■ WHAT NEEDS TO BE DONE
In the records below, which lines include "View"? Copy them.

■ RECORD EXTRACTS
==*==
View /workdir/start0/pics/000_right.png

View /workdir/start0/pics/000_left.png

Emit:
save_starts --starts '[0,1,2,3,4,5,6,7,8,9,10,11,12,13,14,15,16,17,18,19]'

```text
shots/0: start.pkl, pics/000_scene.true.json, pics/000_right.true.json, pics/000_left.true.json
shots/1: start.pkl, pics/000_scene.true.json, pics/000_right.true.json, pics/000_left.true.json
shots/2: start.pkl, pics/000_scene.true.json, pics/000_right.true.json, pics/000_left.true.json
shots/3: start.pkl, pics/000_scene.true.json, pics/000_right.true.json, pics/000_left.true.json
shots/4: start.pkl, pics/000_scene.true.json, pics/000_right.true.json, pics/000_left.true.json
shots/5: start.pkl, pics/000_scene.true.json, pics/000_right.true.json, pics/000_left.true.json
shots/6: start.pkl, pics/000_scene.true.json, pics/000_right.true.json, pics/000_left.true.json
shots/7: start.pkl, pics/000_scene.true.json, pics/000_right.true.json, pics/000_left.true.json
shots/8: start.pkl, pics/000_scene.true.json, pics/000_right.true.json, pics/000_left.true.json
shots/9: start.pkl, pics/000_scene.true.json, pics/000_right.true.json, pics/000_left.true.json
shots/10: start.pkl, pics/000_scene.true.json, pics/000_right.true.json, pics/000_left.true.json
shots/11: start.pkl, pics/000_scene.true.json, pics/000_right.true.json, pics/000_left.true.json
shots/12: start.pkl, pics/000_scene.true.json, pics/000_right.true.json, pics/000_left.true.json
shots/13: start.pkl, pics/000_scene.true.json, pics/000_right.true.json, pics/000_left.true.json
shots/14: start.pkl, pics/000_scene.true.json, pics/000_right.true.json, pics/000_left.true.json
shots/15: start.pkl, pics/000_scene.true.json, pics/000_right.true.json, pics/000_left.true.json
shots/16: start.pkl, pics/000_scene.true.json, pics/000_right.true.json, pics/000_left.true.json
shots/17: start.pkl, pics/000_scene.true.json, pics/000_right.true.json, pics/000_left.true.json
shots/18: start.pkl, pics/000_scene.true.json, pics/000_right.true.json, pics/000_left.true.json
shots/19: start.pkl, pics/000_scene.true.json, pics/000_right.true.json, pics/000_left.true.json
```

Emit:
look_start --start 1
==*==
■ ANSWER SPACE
View /workdir/start0/pics/000_right.png
View /workdir/start0/pics/000_left.png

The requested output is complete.